I believe your recollection is off by several years...

What you're describing is PuttyGen. According to Wikipedia, the first Putty release was in 1999. Archive.org doesn't have any snapshots of the Putty website before 2000, so that checks-out.

The RSA patent didn't expire in the US until September 2000, so that's when free implementations like OpenSSH first became widely available. That's precisely when I started using it...

The original SSH was first released mid-1995. There would have been a small number of installations in 1996, but absolutely negligible. It was not well-known until later, circa 2000.


> There would have been a small number of installations in 1996, but absolutely negligible.

On HN there's always a good chance you're talking to some of the people involved in those "negligible" installations. I know that I submitted some patches to Tatu Ylönen for Ssh to compile on Ultrix, so that must have been in 1995 or early 1996 because after that I didn't have access to any Ultrix machines. I may have been an early adopter, but it didn't take long for ssh to take over the world, at least among Unix system administrators; at Usenix within a year everybody was using ssh because there wasn't any alternative and in terms of security it was a life-saver.

As for the RSA patent... I don't know what license the original Ssh was released under, but it was considered "freeware" when it came out and nobody cared about the US RSA patent. Maybe technically in the USA you shouldn't have used it? Nobody cared.

And the mouse-jiggling thing... not specifically a PuttyGen thing. On linux /dev/random device gave you a few bits at a time stingily, only after it had enough entropy, so it was common for programs that needed good randomness to ask you to jiggle the mouse because that was one of the sources of entropy, so bits random bits would come faster. I'm pretty sure that was still the case well into the Zips.


so I was running a SVN server in a decommissioned PC somewhere in a startup as an intern. whole company ends up using it and out of nowhere it used to freeze, I would go to check if it had rebooted or crashed and everything was fine.

it fixed by itself, without any fixes from my part. happened many times.

asked for help to a senior, guy ran strace and found a read waiting in /dev/random. and of course it solved by itself any time I checked because I was moving the mouse!

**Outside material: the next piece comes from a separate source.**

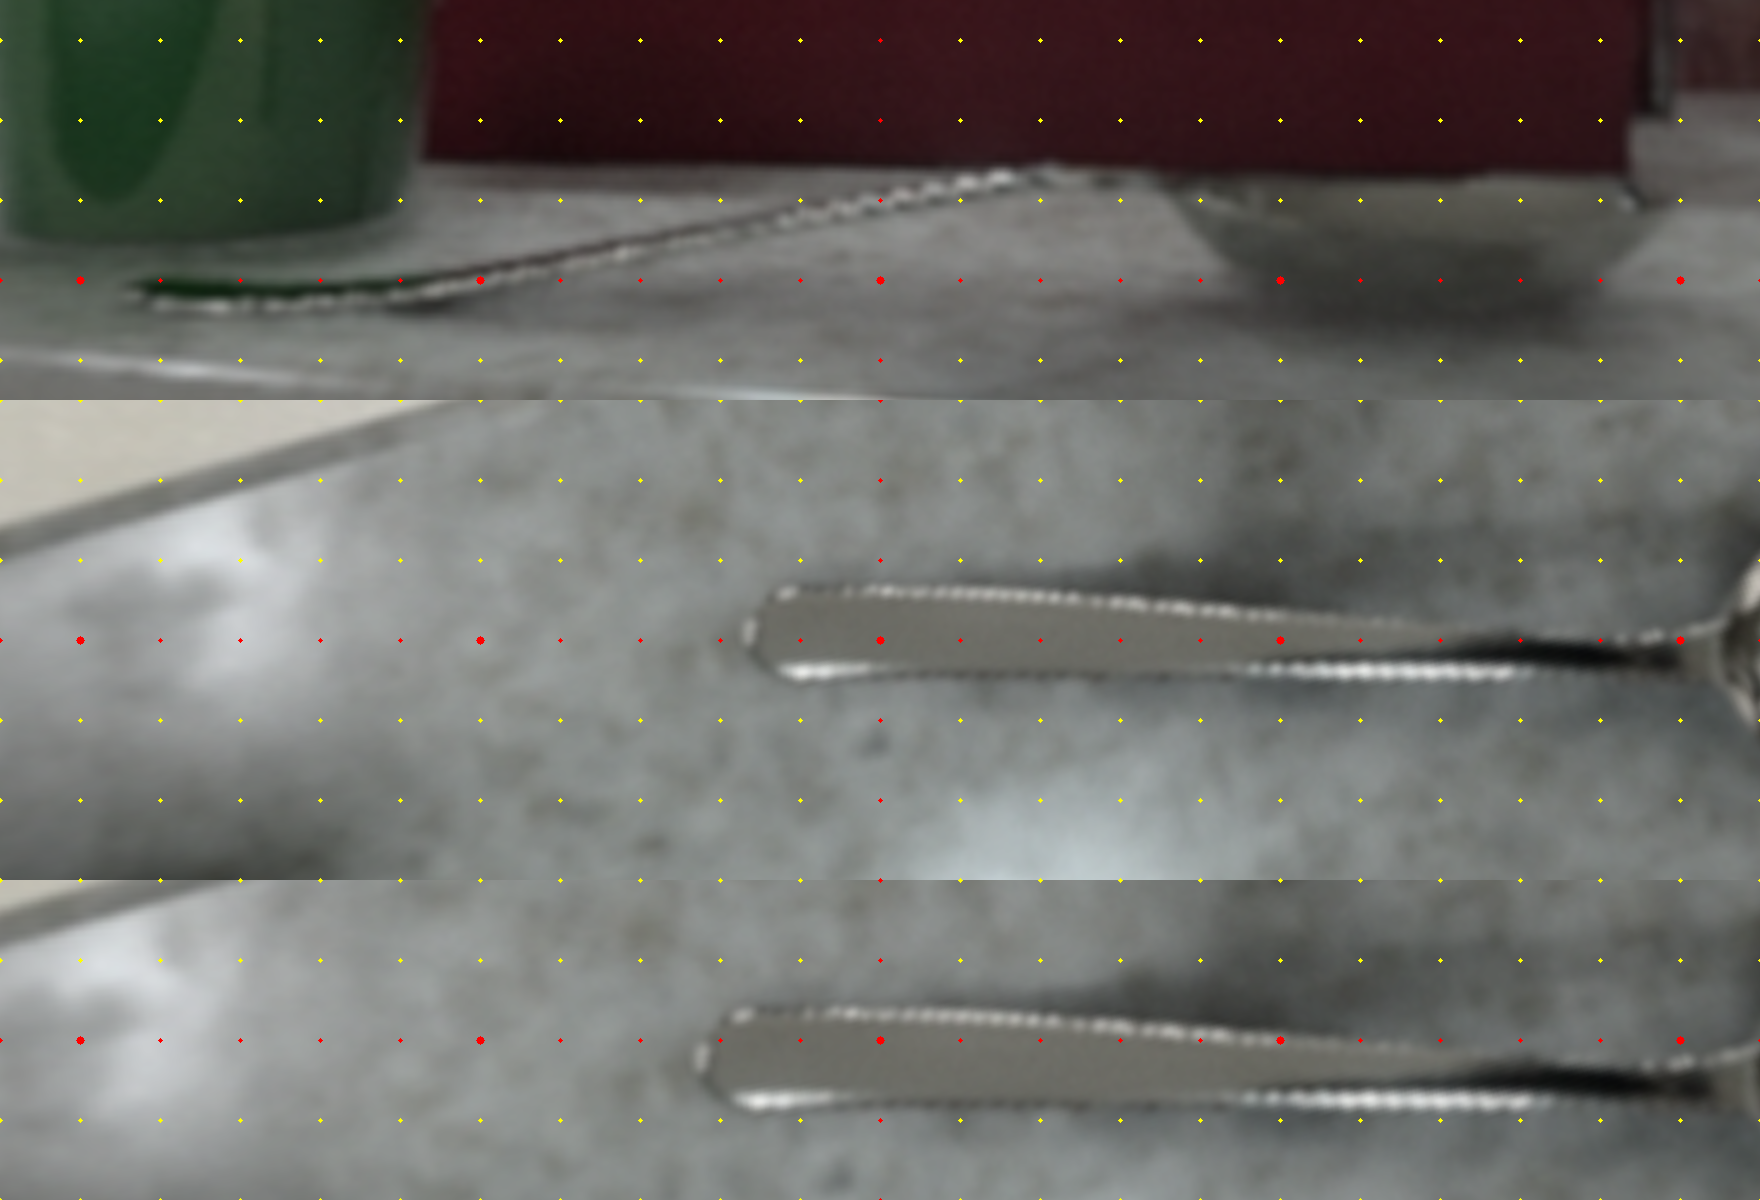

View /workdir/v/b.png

controversially but acceptably, we had linked it to urandom and move on

how fast that guy used strace and analyzed the syscalls inspired me to be better at linux


> it didn't take long for ssh to take over the world

That doesn't seem to be accurate. Wikipedia says, by the end of "2000 the number of users had grown to 2 million"

> everybody was using ssh because there wasn't any alternative

I already listed TWO of the most popular alternatives.

> the mouse-jiggling thing... not specifically a PuttyGen thing. On linux

Parent specifically said "windows client installation." Putty was very common on Windows. PuttyGen specifically and prominently told the user to move their mouse... etc. etc.